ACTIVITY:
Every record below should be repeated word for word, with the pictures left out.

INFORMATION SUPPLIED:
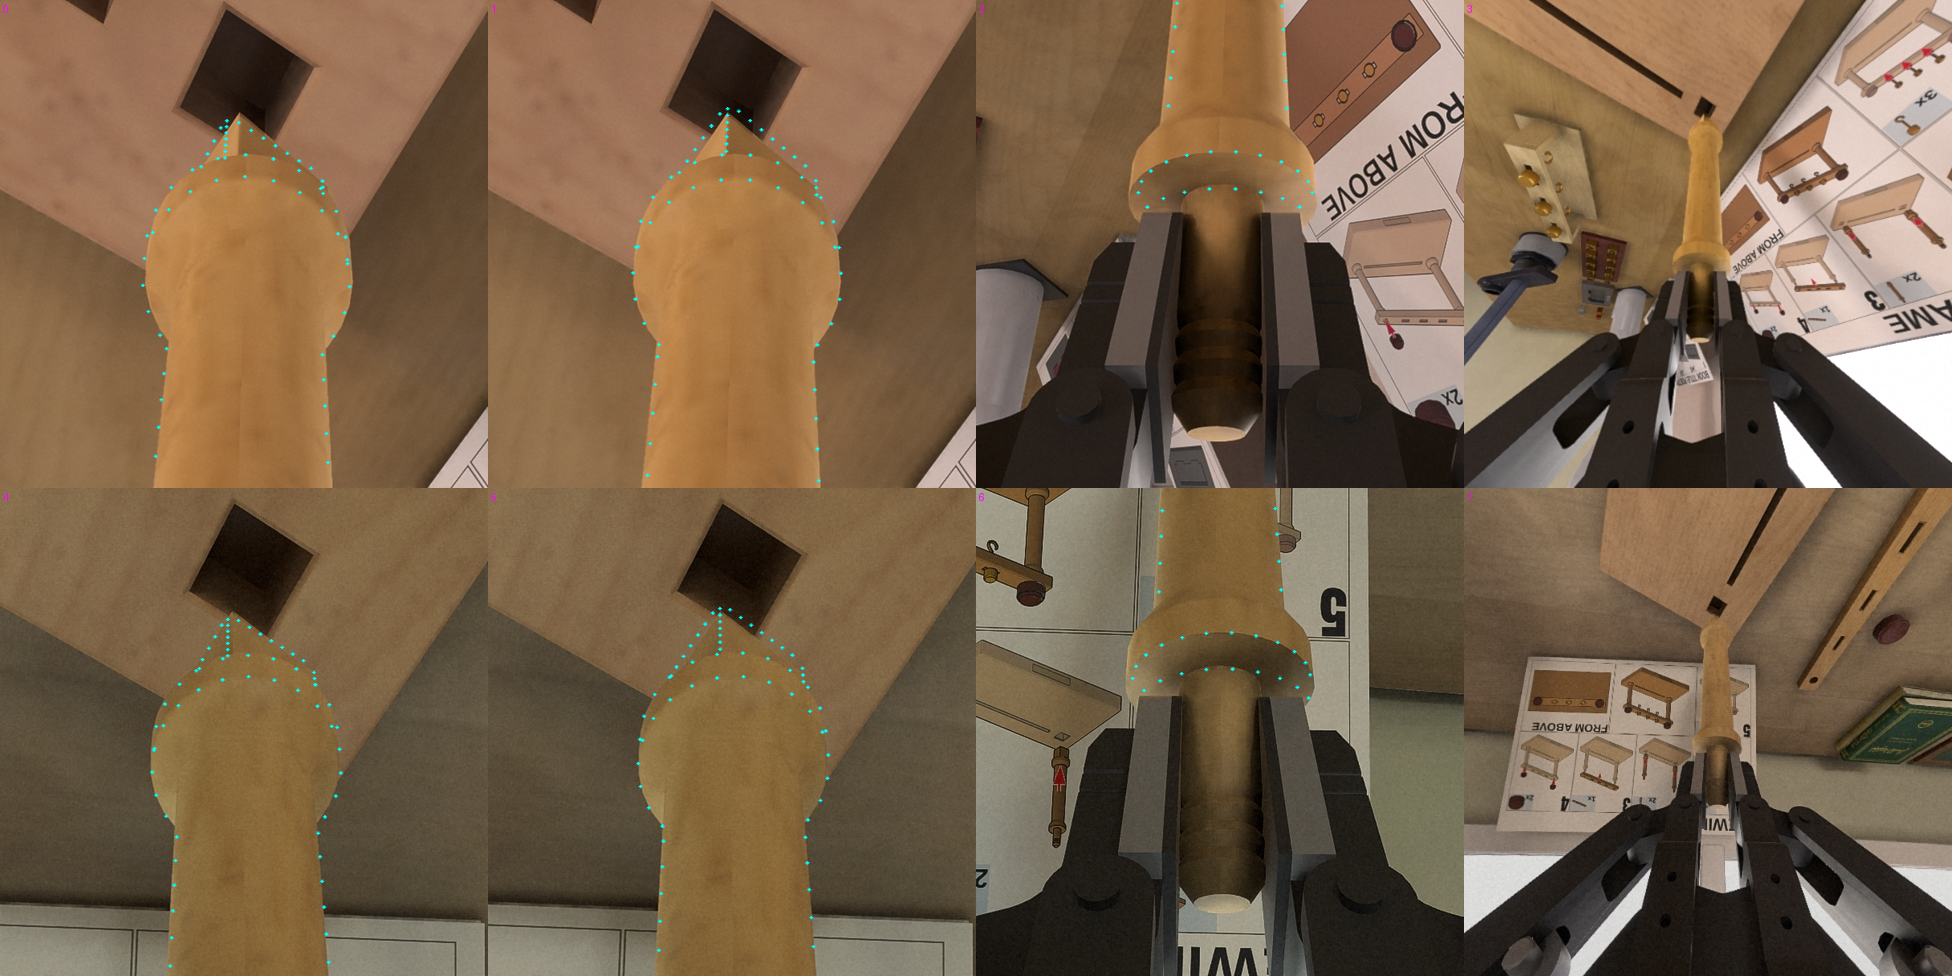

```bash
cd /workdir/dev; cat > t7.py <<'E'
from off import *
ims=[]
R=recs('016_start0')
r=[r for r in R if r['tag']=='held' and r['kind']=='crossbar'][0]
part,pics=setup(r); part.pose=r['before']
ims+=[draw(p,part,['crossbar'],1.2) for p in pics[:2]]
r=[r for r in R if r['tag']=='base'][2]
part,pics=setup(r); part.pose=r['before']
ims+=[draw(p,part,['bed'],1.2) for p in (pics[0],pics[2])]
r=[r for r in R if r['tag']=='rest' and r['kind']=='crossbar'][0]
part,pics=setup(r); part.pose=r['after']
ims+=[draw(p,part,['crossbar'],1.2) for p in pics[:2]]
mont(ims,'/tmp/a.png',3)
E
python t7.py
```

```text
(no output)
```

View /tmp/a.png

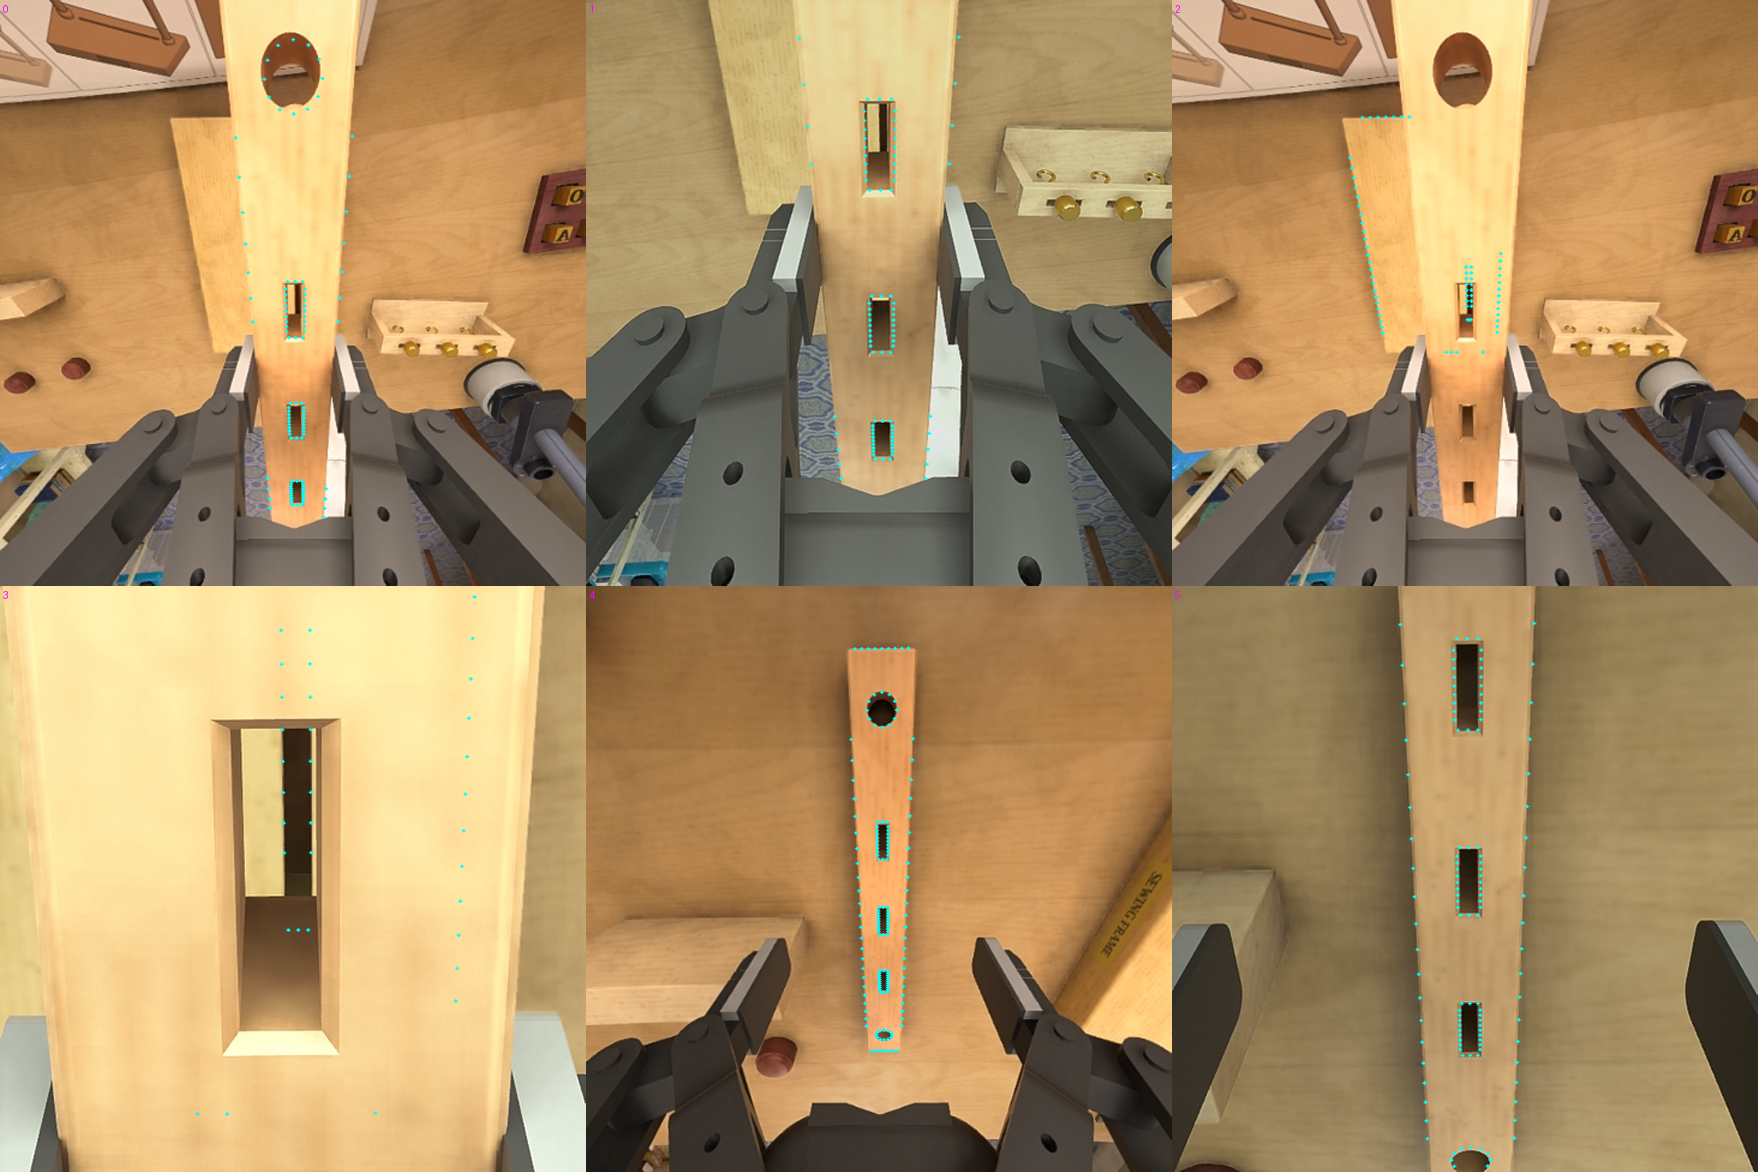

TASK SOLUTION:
```bash
cd /workdir/dev; cat > t7.py <<'E'
from off import *
ims=[]
R=recs('016_start0')
r=[r for r in R if r['tag']=='held' and r['kind']=='crossbar'][0]
part,pics=setup(r); part.pose=r['before']
ims+=[draw(p,part,['crossbar'],1.2) for p in pics[:2]]
r=[r for r in R if r['tag']=='base'][2]
part,pics=setup(r); part.pose=r['before']
ims+=[draw(p,part,['bed'],1.2) for p in (pics[0],pics[2])]
r=[r for r in R if r['tag']=='rest' and r['kind']=='crossbar'][0]
part,pics=setup(r); part.pose=r['after']
ims+=[draw(p,part,['crossbar'],1.2) for p in pics[:2]]
mont(ims,'/tmp/a.png',3)
E
python t7.py
```

```text
(no output)
```

View /tmp/a.png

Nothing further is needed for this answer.